Operator: Thank you for the question, and we’ll move on to the next. Next, we have [indiscernible] from NH Investment Securities. Please go ahead.

Unidentified Analyst: Good afternoon. Thank you for the opportunity today. I have two questions. First, you just mentioned but in Q3 the NIM declined significantly. What is your outlook for Q4? And second question is about the quarterly dividends. So, the dividend went up in Q4 compared to Q1 2023. So for 2025, I am wondering if we’re going to equally distribute the dividends across quarters like other financial groups?

Unidentified Company Representative: Thank you for those questions. Please give us just one minute to prepare the answer. Yes, the NIM of Q3 was around 1.40% [ph], that 7 bps decline from previous quarter. This is because of the Korean won spread reduction and pre-emptive asset growth, which means that we paid higher interest rates for the time deposit; so this resulted in about 7 bps [ph] decline. But from Q4 onwards we will be actively managing the assets and also the capital; so we’re going to be managing capital and NIM together simultaneously. So according to our projections, in Q4 — thanks to those active management measures, it should be at least around Q3. And next year, structurally, if there’s 25 bps cut, NIM goes down by around 3 bps throughout the year. So in 2025, if the rates go down by 75 bps, theoretically it will be 9 bps downward. But I think we can manage this within 4 to 5 bps decline, so our 1.3% [ph]. Especially recently, the treasury rates went down to around 2%, and the low cost deposit we plan to increase and we plan to reprice our assets to defend the NIM. As we just mentioned, next year asset — the RWA growth should be within 4% next year. That should also contribute to defending the NIM. So overall in 2025, NIM should be around high 1.3%. And then, regarding your second question, the equal distribution of dividends across quarters. I understand that some financial groups equally pay the dividends across the quarters. So for us, when we announced the dividends this year, we said it will be around 50% and we said we were going to equal distribute around March, June and September, and we’re going to consider all of the different elements before declaring the dividends for each respective quarter. So the real dividends increased this year; and like we announced today, according to the current dividend policy we made the dividend decisions. But regarding your question in 2025, we will be discussing that topic with the Board of Directors, and I think we will be able to communicate that to the shareholders and investors in February 2025.

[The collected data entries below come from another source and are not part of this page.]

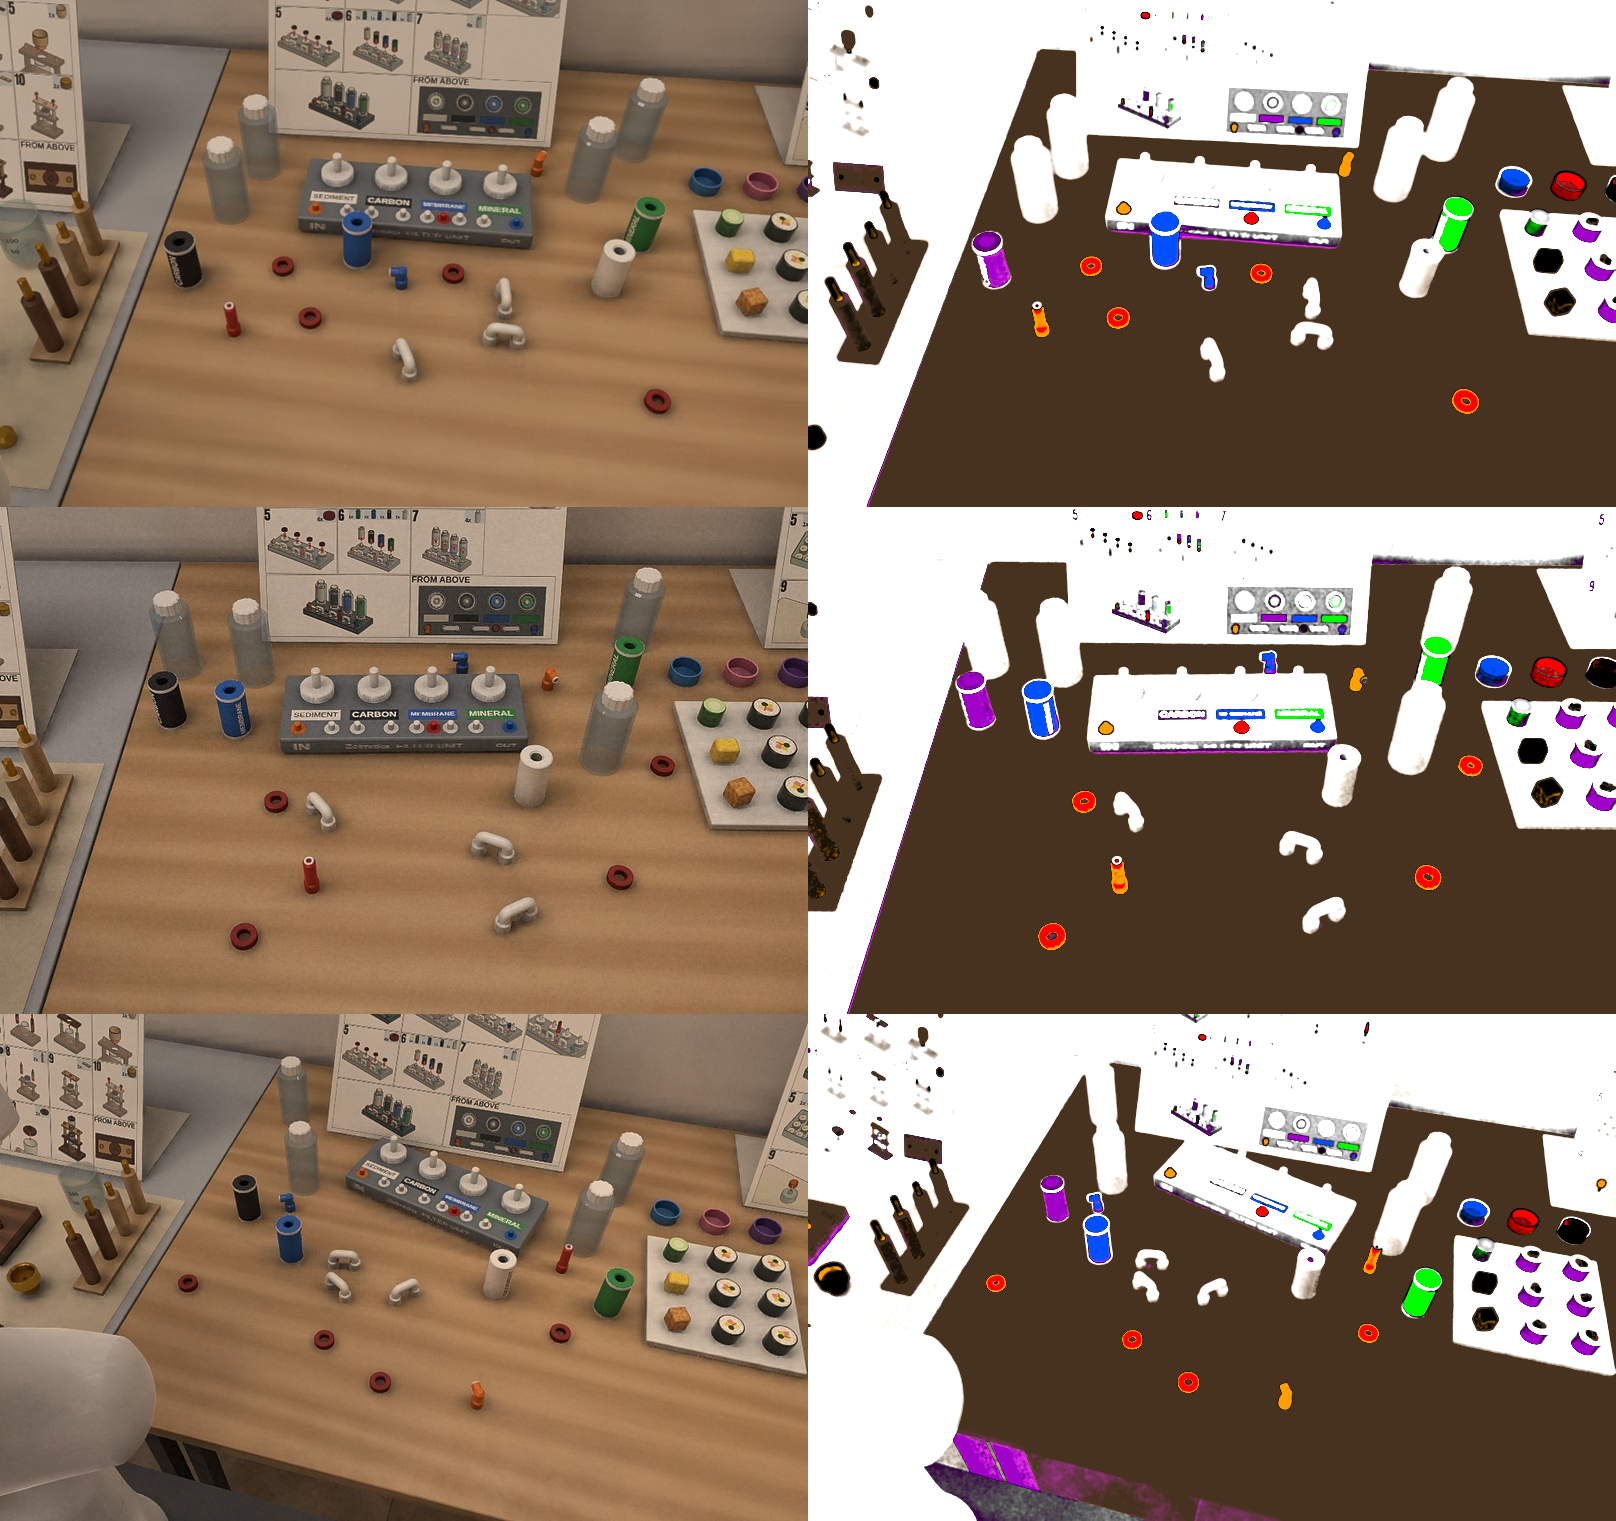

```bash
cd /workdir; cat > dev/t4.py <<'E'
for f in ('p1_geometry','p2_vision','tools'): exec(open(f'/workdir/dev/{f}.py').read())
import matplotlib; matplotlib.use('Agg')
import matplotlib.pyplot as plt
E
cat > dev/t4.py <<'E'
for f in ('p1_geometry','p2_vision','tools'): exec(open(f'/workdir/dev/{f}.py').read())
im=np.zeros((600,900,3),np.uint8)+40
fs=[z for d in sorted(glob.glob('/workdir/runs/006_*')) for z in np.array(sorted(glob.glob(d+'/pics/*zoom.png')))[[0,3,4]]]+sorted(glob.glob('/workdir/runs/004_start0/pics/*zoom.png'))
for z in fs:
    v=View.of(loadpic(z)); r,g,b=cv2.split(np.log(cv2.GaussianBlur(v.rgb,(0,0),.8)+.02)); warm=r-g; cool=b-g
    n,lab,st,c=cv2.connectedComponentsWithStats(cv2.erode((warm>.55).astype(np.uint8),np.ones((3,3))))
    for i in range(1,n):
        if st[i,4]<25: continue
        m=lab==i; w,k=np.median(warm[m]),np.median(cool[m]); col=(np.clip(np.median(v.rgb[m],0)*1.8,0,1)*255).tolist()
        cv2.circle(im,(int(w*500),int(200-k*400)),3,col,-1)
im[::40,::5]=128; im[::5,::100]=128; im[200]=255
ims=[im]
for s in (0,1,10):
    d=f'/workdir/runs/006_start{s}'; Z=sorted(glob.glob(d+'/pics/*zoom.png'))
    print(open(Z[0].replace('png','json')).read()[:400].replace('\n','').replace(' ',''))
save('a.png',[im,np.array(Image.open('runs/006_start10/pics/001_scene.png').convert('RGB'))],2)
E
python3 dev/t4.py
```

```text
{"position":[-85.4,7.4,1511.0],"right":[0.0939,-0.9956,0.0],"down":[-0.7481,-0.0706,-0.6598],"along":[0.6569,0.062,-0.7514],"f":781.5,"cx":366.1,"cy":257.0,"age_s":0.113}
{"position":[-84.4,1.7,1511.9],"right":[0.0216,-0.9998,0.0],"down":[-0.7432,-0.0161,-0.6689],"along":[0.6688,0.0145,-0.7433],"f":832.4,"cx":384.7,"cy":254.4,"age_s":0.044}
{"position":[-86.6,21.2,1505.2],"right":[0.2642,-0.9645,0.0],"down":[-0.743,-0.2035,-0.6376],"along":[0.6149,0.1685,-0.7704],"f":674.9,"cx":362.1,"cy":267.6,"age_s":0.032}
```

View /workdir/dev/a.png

Operator: The next is from Hana Investment & Securities, Kim Doha [ph]. Please proceed with your question.

Unidentified Analyst: Yes. I’m Kim Doha [ph] from Hana Investment & Securities. So with regard to the investment in securities that was recently launched, so it’s through that we have the fund super-market [ph], the application — that’s probably the one business that we have heard. But I would like to understand on the schedule for any other services. And I do know that you’re also looking into an integrated on apps; so in terms of the applications development schedule, what’s that like for Woori Investment & Securities?

Unidentified Company Representative: Yes. Thank you very much for that question. Yes, I am [indiscernible]; I am in-charge of the digital business. In the case of MTS, by year-end we will be launching the service; so that’s the plan right now. And then until first quarter of next year, an integrated super app, something that’s pursued by the bank, an integrated banking would have the services. And then, we would be integrating the IT systems where it would be an integrated MTS, and that would be by the second half of next year.

Operator: Yes. Thank you very much. We will move on to the next question. Next question is from SK Investment Securities, Mr. Soul [ph].

Unidentified Analyst: Thank you for the opportunity today. I have questions regarding credit cards. I don’t see any large scale PF credit cost these days but I think ordinary credit cost is on upward trend. So towards year-end and early next year, what would be the amount of credit cost that you are projecting?

Park Jang-Geun: Thank you for the question. My name is Park Jang-Geun and I’m the CRO. Excluding one-off, looking at the ordinary credit costs, it’s 42 bps before interest rate cuts because of the high interest rate environment and high delinquency rate resulting from that. And the restructuring of the real estate PF market, credit cost this year should remain at current levels; I think it will be similar. Next year if the PF restructuring is completed and rates start to go down, I think it will show gradual improvement. So I think it can go down to below 40 bps. Thank you.

Operator: Next from Korea Investment & Securities, Mr. Pick Too Sun [ph]. Please proceed with your question.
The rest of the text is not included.